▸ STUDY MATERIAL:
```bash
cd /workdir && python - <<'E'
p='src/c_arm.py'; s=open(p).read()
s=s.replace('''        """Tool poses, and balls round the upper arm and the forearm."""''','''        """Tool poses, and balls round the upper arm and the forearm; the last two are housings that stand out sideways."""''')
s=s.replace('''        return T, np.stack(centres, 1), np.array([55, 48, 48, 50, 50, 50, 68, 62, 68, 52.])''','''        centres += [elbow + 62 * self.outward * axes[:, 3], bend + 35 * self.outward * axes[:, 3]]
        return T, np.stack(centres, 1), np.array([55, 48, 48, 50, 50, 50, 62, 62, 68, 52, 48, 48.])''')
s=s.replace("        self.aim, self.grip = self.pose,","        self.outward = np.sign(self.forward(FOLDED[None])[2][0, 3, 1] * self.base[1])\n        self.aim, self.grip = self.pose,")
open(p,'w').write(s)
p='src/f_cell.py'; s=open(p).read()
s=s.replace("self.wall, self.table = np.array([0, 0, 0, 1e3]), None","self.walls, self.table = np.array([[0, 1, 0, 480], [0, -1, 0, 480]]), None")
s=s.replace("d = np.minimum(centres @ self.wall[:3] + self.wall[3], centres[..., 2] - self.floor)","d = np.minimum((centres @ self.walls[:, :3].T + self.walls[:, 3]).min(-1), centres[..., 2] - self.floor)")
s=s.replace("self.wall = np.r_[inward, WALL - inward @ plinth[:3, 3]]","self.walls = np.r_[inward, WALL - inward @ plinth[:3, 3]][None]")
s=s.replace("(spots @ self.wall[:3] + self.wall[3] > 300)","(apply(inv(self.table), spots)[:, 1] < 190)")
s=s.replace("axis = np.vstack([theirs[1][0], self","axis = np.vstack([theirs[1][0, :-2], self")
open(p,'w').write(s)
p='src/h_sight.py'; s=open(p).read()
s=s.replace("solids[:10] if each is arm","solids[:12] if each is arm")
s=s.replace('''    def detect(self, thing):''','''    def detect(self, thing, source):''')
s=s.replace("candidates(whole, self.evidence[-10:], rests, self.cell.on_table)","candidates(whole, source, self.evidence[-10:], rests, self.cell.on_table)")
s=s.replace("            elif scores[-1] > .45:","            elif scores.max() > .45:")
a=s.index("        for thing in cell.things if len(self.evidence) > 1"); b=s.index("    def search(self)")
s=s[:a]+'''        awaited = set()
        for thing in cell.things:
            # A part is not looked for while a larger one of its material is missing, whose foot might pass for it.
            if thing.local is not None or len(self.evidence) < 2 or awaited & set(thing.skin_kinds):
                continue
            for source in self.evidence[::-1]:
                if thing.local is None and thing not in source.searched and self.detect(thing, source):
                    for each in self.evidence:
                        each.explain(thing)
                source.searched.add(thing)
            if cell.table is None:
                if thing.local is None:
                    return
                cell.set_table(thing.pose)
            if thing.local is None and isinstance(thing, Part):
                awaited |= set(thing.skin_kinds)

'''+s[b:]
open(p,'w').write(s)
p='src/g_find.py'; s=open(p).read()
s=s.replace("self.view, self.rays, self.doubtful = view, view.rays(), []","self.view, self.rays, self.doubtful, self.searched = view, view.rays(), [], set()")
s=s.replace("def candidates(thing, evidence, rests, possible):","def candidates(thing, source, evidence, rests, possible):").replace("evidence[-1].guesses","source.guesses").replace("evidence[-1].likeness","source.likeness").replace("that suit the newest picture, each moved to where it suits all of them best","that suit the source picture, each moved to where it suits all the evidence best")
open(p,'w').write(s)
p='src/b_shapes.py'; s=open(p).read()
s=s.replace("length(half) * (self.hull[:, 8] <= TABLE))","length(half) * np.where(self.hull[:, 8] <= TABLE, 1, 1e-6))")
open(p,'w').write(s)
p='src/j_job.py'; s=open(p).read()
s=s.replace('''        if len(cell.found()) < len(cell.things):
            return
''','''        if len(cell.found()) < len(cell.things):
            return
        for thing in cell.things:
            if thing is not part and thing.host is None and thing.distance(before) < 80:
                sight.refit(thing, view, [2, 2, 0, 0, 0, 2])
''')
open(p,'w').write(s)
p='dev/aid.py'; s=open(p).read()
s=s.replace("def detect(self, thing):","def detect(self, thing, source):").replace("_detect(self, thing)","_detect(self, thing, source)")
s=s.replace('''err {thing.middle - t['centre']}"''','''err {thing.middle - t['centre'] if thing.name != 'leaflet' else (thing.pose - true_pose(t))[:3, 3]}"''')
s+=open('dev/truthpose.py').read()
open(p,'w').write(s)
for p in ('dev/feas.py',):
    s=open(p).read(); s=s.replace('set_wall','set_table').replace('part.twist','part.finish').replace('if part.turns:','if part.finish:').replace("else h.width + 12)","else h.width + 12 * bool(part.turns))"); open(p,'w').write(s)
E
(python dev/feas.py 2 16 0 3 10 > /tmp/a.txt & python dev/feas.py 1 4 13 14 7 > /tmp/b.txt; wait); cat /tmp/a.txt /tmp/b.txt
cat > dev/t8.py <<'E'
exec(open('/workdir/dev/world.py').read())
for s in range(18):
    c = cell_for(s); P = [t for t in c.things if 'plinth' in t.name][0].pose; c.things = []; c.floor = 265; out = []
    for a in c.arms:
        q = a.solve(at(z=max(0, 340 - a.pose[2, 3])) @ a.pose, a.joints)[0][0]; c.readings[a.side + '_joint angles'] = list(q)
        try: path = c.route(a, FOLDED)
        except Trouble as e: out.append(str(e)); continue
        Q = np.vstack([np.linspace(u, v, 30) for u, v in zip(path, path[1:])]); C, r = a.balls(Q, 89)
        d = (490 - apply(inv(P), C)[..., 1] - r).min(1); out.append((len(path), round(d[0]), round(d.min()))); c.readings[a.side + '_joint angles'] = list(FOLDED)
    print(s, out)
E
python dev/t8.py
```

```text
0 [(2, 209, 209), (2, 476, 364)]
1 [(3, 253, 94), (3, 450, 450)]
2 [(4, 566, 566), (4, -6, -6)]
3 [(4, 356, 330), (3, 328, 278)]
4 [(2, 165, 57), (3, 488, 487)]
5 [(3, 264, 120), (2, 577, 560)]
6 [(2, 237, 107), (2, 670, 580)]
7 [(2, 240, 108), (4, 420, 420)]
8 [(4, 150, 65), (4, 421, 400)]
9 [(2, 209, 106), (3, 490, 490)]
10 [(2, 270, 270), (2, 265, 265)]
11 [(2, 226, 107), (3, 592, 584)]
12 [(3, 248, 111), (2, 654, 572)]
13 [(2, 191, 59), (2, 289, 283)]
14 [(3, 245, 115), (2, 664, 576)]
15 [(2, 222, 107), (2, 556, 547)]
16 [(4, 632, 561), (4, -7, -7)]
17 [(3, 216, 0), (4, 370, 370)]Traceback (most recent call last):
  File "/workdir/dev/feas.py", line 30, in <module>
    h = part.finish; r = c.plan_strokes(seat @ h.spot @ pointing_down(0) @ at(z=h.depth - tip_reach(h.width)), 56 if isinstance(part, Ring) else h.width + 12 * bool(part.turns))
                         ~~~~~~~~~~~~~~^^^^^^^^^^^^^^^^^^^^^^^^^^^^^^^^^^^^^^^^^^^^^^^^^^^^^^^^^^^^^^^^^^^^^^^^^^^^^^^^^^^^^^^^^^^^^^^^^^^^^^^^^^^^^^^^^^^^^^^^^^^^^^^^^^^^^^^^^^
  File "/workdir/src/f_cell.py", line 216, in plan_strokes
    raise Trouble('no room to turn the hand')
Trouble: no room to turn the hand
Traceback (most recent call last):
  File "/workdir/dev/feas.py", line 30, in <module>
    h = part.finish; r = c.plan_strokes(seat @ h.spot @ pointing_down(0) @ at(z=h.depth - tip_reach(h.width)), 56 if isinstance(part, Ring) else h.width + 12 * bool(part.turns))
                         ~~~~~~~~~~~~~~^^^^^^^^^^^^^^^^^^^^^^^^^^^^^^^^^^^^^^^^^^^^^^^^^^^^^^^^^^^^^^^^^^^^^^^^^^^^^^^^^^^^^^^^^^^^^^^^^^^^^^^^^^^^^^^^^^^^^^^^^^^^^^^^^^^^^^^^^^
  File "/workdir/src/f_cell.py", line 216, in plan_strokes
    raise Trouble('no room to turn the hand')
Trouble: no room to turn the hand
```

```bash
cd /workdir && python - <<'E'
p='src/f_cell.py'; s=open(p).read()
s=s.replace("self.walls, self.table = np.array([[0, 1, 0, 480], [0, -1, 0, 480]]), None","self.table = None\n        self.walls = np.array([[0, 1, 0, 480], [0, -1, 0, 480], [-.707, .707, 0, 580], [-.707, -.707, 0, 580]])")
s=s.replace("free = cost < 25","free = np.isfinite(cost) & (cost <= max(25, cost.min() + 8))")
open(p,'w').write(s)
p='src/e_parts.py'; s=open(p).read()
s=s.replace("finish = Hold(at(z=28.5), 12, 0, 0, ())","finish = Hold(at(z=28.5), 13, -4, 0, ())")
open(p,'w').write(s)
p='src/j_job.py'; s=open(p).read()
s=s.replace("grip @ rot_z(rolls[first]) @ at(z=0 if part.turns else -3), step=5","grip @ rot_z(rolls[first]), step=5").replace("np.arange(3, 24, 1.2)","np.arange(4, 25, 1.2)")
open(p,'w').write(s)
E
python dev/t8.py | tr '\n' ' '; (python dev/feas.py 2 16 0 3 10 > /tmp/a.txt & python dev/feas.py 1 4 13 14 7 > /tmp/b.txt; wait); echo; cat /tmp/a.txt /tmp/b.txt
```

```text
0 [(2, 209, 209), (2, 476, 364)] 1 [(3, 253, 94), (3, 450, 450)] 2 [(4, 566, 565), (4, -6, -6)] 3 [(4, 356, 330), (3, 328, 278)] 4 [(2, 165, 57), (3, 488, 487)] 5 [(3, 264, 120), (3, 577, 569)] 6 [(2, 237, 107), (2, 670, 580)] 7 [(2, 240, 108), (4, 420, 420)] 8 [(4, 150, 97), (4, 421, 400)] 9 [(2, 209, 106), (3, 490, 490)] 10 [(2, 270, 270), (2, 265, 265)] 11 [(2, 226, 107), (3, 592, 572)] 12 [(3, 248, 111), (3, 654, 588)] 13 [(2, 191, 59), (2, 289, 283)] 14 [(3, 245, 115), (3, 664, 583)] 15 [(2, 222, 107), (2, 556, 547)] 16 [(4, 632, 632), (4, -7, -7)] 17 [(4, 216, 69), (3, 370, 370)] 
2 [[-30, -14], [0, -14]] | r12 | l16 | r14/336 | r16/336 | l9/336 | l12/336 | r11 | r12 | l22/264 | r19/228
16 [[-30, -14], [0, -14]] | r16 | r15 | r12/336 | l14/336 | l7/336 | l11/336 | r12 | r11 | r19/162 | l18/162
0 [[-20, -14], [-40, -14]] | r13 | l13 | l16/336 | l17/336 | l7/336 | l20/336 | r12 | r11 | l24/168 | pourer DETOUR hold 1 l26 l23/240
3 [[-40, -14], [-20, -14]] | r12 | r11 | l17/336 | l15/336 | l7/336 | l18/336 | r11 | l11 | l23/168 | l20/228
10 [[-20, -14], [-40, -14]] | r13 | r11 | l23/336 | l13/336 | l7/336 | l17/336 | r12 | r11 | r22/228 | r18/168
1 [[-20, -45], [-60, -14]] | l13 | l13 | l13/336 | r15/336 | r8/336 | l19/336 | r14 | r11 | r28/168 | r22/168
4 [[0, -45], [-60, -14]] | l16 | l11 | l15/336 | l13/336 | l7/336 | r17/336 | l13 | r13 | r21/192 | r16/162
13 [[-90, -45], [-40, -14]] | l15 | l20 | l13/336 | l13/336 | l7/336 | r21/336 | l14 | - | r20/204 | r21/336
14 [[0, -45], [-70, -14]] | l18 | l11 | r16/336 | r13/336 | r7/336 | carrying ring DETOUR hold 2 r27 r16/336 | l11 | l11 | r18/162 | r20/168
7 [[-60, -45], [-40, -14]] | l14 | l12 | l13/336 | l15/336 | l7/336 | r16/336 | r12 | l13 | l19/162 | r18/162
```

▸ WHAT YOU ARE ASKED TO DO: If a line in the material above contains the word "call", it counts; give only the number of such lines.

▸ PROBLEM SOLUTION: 2